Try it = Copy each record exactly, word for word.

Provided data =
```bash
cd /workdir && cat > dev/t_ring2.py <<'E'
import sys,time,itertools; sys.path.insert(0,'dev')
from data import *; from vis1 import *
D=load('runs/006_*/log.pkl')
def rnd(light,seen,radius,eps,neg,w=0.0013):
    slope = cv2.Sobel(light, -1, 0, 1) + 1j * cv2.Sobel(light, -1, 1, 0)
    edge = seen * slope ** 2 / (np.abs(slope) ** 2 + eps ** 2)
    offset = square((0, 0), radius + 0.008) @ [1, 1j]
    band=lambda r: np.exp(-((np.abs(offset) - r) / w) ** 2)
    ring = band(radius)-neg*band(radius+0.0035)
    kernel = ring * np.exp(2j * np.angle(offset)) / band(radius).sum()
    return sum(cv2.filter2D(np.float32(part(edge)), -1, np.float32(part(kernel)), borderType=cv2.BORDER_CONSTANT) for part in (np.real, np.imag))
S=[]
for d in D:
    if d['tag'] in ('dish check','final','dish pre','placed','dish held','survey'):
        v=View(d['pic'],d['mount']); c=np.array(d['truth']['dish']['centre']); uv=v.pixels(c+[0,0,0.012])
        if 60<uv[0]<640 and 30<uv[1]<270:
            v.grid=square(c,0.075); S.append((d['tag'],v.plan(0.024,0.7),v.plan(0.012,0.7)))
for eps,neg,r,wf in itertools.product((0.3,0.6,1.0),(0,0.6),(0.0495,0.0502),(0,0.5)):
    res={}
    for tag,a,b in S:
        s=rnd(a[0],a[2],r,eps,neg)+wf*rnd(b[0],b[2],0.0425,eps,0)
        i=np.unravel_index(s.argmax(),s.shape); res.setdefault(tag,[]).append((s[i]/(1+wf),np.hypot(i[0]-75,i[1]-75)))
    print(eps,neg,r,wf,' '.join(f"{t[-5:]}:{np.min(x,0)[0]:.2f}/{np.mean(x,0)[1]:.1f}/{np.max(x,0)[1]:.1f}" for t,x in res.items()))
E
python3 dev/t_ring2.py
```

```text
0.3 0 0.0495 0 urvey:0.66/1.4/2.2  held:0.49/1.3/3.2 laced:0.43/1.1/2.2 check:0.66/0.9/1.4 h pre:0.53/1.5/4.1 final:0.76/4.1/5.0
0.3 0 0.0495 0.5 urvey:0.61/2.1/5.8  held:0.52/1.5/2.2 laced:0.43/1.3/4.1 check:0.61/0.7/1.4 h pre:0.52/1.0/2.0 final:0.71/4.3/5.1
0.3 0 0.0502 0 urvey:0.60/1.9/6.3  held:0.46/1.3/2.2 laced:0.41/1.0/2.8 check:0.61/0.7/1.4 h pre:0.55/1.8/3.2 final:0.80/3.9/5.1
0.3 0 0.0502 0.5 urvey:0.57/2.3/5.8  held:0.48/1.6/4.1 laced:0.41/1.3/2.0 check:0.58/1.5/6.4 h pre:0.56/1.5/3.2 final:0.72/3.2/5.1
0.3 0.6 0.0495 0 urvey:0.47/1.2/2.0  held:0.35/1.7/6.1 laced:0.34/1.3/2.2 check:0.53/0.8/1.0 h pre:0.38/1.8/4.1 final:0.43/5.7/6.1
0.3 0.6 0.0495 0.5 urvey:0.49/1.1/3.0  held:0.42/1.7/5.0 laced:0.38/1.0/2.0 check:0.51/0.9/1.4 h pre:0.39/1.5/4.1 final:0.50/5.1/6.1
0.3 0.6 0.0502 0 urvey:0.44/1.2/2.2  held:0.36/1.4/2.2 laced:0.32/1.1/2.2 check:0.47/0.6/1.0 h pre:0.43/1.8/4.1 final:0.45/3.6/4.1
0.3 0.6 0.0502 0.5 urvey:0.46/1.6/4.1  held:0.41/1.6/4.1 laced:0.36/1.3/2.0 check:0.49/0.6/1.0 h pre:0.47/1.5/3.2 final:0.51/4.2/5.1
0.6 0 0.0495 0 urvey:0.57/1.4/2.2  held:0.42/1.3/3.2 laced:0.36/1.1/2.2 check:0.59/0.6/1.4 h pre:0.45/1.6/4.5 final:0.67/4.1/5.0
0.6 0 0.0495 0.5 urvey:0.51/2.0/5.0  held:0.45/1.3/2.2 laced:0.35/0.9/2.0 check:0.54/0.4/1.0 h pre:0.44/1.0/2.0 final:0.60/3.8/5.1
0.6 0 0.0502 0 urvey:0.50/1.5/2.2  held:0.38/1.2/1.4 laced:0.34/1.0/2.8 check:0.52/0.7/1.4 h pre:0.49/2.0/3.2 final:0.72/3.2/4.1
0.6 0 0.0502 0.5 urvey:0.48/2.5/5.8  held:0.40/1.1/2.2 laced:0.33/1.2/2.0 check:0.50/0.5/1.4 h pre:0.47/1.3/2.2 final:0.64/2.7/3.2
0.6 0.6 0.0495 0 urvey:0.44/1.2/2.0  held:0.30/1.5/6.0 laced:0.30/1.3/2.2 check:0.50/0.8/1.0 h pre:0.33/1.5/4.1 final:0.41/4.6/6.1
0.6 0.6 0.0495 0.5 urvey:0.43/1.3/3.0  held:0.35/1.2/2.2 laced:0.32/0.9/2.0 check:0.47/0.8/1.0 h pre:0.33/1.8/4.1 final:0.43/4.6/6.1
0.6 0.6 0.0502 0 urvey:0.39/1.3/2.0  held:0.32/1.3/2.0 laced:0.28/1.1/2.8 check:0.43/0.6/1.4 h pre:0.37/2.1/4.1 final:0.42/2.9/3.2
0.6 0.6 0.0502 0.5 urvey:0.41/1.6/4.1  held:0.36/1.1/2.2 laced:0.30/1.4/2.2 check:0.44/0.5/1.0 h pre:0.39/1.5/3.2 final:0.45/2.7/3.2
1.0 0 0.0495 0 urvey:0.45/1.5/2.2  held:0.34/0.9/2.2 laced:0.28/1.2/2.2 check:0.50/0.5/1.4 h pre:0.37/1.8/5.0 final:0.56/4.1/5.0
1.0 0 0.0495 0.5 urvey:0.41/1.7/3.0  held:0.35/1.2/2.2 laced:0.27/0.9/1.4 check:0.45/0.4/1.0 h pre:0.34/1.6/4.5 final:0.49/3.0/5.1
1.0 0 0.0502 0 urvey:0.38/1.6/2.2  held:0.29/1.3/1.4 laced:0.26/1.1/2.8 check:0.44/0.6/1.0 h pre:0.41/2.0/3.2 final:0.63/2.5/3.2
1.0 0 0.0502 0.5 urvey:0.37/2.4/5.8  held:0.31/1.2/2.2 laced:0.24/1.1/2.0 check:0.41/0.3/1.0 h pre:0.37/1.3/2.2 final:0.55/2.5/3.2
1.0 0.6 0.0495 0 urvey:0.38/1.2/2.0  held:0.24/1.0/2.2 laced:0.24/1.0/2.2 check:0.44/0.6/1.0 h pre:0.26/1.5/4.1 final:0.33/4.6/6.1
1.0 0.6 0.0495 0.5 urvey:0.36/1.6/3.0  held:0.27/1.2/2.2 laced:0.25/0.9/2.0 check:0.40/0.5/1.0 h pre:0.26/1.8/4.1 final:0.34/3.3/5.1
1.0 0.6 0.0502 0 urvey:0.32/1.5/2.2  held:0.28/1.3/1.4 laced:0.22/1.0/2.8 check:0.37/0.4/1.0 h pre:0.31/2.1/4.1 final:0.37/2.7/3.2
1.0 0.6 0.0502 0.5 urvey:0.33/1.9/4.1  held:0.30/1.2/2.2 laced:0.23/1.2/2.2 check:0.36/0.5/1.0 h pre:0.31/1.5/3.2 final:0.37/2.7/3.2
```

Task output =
```bash
cd /workdir && cat > dev/t_ring2.py <<'E'
import sys,time,itertools; sys.path.insert(0,'dev')
from data import *; from vis1 import *
D=load('runs/006_*/log.pkl')
def rnd(light,seen,radius,eps,neg,w=0.0013):
    slope = cv2.Sobel(light, -1, 0, 1) + 1j * cv2.Sobel(light, -1, 1, 0)
    edge = seen * slope ** 2 / (np.abs(slope) ** 2 + eps ** 2)
    offset = square((0, 0), radius + 0.008) @ [1, 1j]
    band=lambda r: np.exp(-((np.abs(offset) - r) / w) ** 2)
    ring = band(radius)-neg*band(radius+0.0035)
    kernel = ring * np.exp(2j * np.angle(offset)) / band(radius).sum()
    return sum(cv2.filter2D(np.float32(part(edge)), -1, np.float32(part(kernel)), borderType=cv2.BORDER_CONSTANT) for part in (np.real, np.imag))
S=[]
for d in D:
    if d['tag'] in ('dish check','final','dish pre','placed','dish held','survey'):
        v=View(d['pic'],d['mount']); c=np.array(d['truth']['dish']['centre']); uv=v.pixels(c+[0,0,0.012])
        if 60<uv[0]<640 and 30<uv[1]<270:
            v.grid=square(c,0.075); S.append((d['tag'],v.plan(0.024,0.7),v.plan(0.012,0.7)))
for eps,neg,r,wf in itertools.product((0.3,0.6,1.0),(0,0.6),(0.0495,0.0502),(0,0.5)):
    res={}
    for tag,a,b in S:
        s=rnd(a[0],a[2],r,eps,neg)+wf*rnd(b[0],b[2],0.0425,eps,0)
        i=np.unravel_index(s.argmax(),s.shape); res.setdefault(tag,[]).append((s[i]/(1+wf),np.hypot(i[0]-75,i[1]-75)))
    print(eps,neg,r,wf,' '.join(f"{t[-5:]}:{np.min(x,0)[0]:.2f}/{np.mean(x,0)[1]:.1f}/{np.max(x,0)[1]:.1f}" for t,x in res.items()))
E
python3 dev/t_ring2.py
```

```text
0.3 0 0.0495 0 urvey:0.66/1.4/2.2  held:0.49/1.3/3.2 laced:0.43/1.1/2.2 check:0.66/0.9/1.4 h pre:0.53/1.5/4.1 final:0.76/4.1/5.0
0.3 0 0.0495 0.5 urvey:0.61/2.1/5.8  held:0.52/1.5/2.2 laced:0.43/1.3/4.1 check:0.61/0.7/1.4 h pre:0.52/1.0/2.0 final:0.71/4.3/5.1
0.3 0 0.0502 0 urvey:0.60/1.9/6.3  held:0.46/1.3/2.2 laced:0.41/1.0/2.8 check:0.61/0.7/1.4 h pre:0.55/1.8/3.2 final:0.80/3.9/5.1
0.3 0 0.0502 0.5 urvey:0.57/2.3/5.8  held:0.48/1.6/4.1 laced:0.41/1.3/2.0 check:0.58/1.5/6.4 h pre:0.56/1.5/3.2 final:0.72/3.2/5.1
0.3 0.6 0.0495 0 urvey:0.47/1.2/2.0  held:0.35/1.7/6.1 laced:0.34/1.3/2.2 check:0.53/0.8/1.0 h pre:0.38/1.8/4.1 final:0.43/5.7/6.1
0.3 0.6 0.0495 0.5 urvey:0.49/1.1/3.0  held:0.42/1.7/5.0 laced:0.38/1.0/2.0 check:0.51/0.9/1.4 h pre:0.39/1.5/4.1 final:0.50/5.1/6.1
0.3 0.6 0.0502 0 urvey:0.44/1.2/2.2  held:0.36/1.4/2.2 laced:0.32/1.1/2.2 check:0.47/0.6/1.0 h pre:0.43/1.8/4.1 final:0.45/3.6/4.1
0.3 0.6 0.0502 0.5 urvey:0.46/1.6/4.1  held:0.41/1.6/4.1 laced:0.36/1.3/2.0 check:0.49/0.6/1.0 h pre:0.47/1.5/3.2 final:0.51/4.2/5.1
0.6 0 0.0495 0 urvey:0.57/1.4/2.2  held:0.42/1.3/3.2 laced:0.36/1.1/2.2 check:0.59/0.6/1.4 h pre:0.45/1.6/4.5 final:0.67/4.1/5.0
0.6 0 0.0495 0.5 urvey:0.51/2.0/5.0  held:0.45/1.3/2.2 laced:0.35/0.9/2.0 check:0.54/0.4/1.0 h pre:0.44/1.0/2.0 final:0.60/3.8/5.1
0.6 0 0.0502 0 urvey:0.50/1.5/2.2  held:0.38/1.2/1.4 laced:0.34/1.0/2.8 check:0.52/0.7/1.4 h pre:0.49/2.0/3.2 final:0.72/3.2/4.1
0.6 0 0.0502 0.5 urvey:0.48/2.5/5.8  held:0.40/1.1/2.2 laced:0.33/1.2/2.0 check:0.50/0.5/1.4 h pre:0.47/1.3/2.2 final:0.64/2.7/3.2
0.6 0.6 0.0495 0 urvey:0.44/1.2/2.0  held:0.30/1.5/6.0 laced:0.30/1.3/2.2 check:0.50/0.8/1.0 h pre:0.33/1.5/4.1 final:0.41/4.6/6.1
0.6 0.6 0.0495 0.5 urvey:0.43/1.3/3.0  held:0.35/1.2/2.2 laced:0.32/0.9/2.0 check:0.47/0.8/1.0 h pre:0.33/1.8/4.1 final:0.43/4.6/6.1
0.6 0.6 0.0502 0 urvey:0.39/1.3/2.0  held:0.32/1.3/2.0 laced:0.28/1.1/2.8 check:0.43/0.6/1.4 h pre:0.37/2.1/4.1 final:0.42/2.9/3.2
0.6 0.6 0.0502 0.5 urvey:0.41/1.6/4.1  held:0.36/1.1/2.2 laced:0.30/1.4/2.2 check:0.44/0.5/1.0 h pre:0.39/1.5/3.2 final:0.45/2.7/3.2
1.0 0 0.0495 0 urvey:0.45/1.5/2.2  held:0.34/0.9/2.2 laced:0.28/1.2/2.2 check:0.50/0.5/1.4 h pre:0.37/1.8/5.0 final:0.56/4.1/5.0
1.0 0 0.0495 0.5 urvey:0.41/1.7/3.0  held:0.35/1.2/2.2 laced:0.27/0.9/1.4 check:0.45/0.4/1.0 h pre:0.34/1.6/4.5 final:0.49/3.0/5.1
1.0 0 0.0502 0 urvey:0.38/1.6/2.2  held:0.29/1.3/1.4 laced:0.26/1.1/2.8 check:0.44/0.6/1.0 h pre:0.41/2.0/3.2 final:0.63/2.5/3.2
1.0 0 0.0502 0.5 urvey:0.37/2.4/5.8  held:0.31/1.2/2.2 laced:0.24/1.1/2.0 check:0.41/0.3/1.0 h pre:0.37/1.3/2.2 final:0.55/2.5/3.2
1.0 0.6 0.0495 0 urvey:0.38/1.2/2.0  held:0.24/1.0/2.2 laced:0.24/1.0/2.2 check:0.44/0.6/1.0 h pre:0.26/1.5/4.1 final:0.33/4.6/6.1
1.0 0.6 0.0495 0.5 urvey:0.36/1.6/3.0  held:0.27/1.2/2.2 laced:0.25/0.9/2.0 check:0.40/0.5/1.0 h pre:0.26/1.8/4.1 final:0.34/3.3/5.1
1.0 0.6 0.0502 0 urvey:0.32/1.5/2.2  held:0.28/1.3/1.4 laced:0.22/1.0/2.8 check:0.37/0.4/1.0 h pre:0.31/2.1/4.1 final:0.37/2.7/3.2
1.0 0.6 0.0502 0.5 urvey:0.33/1.9/4.1  held:0.30/1.2/2.2 laced:0.23/1.2/2.2 check:0.36/0.5/1.0 h pre:0.31/1.5/3.2 final:0.37/2.7/3.2
```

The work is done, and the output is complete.